Eiras Josie da Costa, Schettini Antônio Pedro Mendes, Lima Livia Lima de, Tubilla Liana Hortência Miranda, Oliveira Rosa Maria Libório de
Alfredo da Matta Foundation, Manaus, AM, Brazil.
An Bras Dermatol. 2010 Sep-Oct;85(5):687-90. doi: 10.1590/s0365-05962010000500014.

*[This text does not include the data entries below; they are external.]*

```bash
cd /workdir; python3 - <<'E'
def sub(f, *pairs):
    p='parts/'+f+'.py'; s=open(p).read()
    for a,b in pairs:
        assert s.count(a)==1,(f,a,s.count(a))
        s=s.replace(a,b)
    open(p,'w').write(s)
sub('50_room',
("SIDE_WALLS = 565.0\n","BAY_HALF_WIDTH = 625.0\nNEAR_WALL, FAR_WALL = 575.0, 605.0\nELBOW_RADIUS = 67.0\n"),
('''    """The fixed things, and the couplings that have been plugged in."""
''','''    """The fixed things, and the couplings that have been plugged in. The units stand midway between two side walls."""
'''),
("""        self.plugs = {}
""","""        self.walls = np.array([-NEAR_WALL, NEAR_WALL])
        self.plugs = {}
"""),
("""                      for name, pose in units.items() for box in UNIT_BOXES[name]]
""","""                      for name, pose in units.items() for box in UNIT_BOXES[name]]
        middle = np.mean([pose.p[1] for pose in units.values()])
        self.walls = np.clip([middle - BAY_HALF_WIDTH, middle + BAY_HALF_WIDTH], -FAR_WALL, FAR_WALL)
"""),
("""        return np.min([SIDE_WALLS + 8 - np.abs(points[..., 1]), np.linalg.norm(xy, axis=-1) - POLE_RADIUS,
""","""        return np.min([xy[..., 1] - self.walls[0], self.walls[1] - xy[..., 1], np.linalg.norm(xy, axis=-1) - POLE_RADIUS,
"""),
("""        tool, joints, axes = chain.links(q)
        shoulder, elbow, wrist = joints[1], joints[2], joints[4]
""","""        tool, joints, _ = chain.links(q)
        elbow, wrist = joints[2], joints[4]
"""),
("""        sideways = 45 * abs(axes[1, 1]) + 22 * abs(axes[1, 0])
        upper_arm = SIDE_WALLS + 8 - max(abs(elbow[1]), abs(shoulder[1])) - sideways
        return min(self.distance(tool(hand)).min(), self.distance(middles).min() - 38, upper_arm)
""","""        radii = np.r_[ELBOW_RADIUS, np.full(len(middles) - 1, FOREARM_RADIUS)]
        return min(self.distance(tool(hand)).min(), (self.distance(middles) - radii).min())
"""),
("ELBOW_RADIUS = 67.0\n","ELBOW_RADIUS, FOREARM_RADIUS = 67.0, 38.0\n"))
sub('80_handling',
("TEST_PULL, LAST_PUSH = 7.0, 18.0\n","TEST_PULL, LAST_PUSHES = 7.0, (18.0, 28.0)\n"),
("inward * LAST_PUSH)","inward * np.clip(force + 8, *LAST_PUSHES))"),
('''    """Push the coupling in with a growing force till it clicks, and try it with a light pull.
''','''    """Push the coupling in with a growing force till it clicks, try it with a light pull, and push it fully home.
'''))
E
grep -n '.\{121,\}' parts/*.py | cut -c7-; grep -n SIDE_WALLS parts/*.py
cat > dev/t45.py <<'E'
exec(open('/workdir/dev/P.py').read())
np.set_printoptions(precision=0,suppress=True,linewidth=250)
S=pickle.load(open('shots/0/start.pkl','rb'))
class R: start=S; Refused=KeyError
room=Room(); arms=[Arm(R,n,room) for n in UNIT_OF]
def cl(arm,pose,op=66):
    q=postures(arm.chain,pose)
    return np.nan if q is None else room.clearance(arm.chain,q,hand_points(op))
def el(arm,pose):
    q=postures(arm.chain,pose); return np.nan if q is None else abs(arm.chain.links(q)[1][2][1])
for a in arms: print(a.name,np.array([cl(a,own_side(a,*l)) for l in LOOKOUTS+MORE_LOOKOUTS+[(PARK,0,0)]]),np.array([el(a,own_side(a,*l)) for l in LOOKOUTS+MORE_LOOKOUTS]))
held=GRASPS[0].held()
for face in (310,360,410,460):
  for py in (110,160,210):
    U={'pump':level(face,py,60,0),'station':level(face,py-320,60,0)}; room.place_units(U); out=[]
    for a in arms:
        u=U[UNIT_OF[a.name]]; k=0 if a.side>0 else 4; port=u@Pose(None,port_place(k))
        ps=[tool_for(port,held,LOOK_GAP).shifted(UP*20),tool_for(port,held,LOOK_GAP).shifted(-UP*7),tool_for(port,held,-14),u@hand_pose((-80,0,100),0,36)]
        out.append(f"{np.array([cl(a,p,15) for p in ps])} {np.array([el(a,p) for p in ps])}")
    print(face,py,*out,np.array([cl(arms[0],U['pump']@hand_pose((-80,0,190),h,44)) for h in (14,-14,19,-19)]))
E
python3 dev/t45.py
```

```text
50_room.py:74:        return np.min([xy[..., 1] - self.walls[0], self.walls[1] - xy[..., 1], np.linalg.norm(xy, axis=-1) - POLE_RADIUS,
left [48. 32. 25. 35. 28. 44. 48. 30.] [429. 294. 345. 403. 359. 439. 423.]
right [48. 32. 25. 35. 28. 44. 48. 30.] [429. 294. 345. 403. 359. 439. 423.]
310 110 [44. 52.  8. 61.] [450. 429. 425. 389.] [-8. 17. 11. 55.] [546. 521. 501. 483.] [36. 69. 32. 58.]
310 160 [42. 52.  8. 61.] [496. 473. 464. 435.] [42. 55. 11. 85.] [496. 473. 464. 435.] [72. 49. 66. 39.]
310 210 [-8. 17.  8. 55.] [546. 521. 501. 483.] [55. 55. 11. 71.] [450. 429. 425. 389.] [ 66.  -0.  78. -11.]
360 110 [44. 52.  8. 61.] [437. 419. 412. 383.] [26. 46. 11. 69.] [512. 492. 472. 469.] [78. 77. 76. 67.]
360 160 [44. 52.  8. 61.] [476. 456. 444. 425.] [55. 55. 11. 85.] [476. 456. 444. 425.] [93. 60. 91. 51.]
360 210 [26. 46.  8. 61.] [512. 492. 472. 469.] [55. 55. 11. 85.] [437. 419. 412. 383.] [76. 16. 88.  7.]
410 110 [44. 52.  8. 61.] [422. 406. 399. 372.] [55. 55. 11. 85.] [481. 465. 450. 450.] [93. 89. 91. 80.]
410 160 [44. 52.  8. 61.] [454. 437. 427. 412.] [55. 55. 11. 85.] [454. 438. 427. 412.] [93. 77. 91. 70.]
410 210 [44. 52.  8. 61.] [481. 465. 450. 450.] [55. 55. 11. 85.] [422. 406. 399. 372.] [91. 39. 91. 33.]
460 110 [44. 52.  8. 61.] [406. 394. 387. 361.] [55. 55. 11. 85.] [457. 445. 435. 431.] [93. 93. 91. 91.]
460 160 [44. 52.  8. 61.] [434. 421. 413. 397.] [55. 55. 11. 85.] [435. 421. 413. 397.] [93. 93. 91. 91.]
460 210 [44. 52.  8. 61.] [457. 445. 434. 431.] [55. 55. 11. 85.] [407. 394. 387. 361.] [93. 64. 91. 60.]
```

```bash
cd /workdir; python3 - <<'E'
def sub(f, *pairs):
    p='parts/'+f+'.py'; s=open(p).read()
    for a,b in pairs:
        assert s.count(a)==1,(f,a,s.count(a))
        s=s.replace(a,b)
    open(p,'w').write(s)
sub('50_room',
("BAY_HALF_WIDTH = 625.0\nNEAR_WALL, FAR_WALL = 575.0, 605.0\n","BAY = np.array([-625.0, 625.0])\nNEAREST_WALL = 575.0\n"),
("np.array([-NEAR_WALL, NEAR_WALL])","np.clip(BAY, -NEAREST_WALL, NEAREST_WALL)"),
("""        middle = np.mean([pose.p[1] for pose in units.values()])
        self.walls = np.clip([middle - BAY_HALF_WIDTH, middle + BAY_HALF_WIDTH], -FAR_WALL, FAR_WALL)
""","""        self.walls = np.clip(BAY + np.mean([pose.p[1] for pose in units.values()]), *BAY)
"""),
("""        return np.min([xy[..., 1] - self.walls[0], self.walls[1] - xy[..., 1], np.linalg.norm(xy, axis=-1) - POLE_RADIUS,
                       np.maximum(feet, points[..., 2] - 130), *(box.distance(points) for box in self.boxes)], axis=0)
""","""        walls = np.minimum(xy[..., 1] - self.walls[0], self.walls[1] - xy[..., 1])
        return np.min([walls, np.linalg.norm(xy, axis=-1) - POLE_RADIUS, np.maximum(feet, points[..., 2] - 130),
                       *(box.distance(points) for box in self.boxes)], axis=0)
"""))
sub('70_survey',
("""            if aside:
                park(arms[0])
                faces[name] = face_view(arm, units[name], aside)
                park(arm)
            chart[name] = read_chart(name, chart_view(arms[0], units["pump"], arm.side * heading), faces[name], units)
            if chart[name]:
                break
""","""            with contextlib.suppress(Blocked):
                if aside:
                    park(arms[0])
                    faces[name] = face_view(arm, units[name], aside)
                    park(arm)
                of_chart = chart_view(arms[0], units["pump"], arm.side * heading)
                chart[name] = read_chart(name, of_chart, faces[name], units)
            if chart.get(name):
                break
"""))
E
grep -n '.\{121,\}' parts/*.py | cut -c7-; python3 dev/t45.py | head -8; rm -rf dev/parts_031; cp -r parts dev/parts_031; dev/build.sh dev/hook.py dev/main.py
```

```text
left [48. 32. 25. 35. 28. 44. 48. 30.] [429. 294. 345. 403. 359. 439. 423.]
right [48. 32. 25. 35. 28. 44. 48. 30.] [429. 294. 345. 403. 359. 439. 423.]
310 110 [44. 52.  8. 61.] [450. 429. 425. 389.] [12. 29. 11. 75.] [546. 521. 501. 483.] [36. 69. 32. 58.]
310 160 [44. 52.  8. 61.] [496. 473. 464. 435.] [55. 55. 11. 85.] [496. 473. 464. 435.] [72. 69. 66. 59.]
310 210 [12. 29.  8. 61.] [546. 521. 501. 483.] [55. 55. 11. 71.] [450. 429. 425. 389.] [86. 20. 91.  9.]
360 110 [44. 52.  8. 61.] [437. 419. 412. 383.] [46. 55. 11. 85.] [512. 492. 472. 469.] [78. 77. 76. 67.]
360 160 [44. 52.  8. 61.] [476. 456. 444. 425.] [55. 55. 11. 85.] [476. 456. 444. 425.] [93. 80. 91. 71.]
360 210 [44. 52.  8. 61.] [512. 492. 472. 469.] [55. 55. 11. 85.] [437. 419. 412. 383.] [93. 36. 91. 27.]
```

Rosai-Dorfman disease, otherwise known as sinus histiocytosis with massive lymphadenopathy, is a non-Langerhans cell histiocytosis with a benign course and unknown etiology. It was described in 1969 as a painless cervical lymph node enlargement in association with fever, weight loss and sweating. Extranodal disease has been reported in 43% of cases, with involvement of multiple organs. Purely extranodal Rosai-Dorfman disease has been already reported, including forms restricted to the skin. This paper reports a case of purely cutaneous Rosai-Dorfman disease, which is of interest in view of the rarity of this condition.
罗萨伊-多夫曼病,又称伴巨大淋巴结病的窦性组织细胞增多症,是一种非朗格汉斯细胞组织细胞增多症,病程良性,病因不明。1969年,它被描述为一种无痛性颈部淋巴结肿大,伴有发热、体重减轻和出汗。43%的病例报告有结外病变,累及多个器官。纯结外罗萨伊-多夫曼病已有报道,包括局限于皮肤的类型。本文报告一例纯皮肤型罗萨伊-多夫曼病,鉴于这种情况的罕见性,该病例具有一定意义。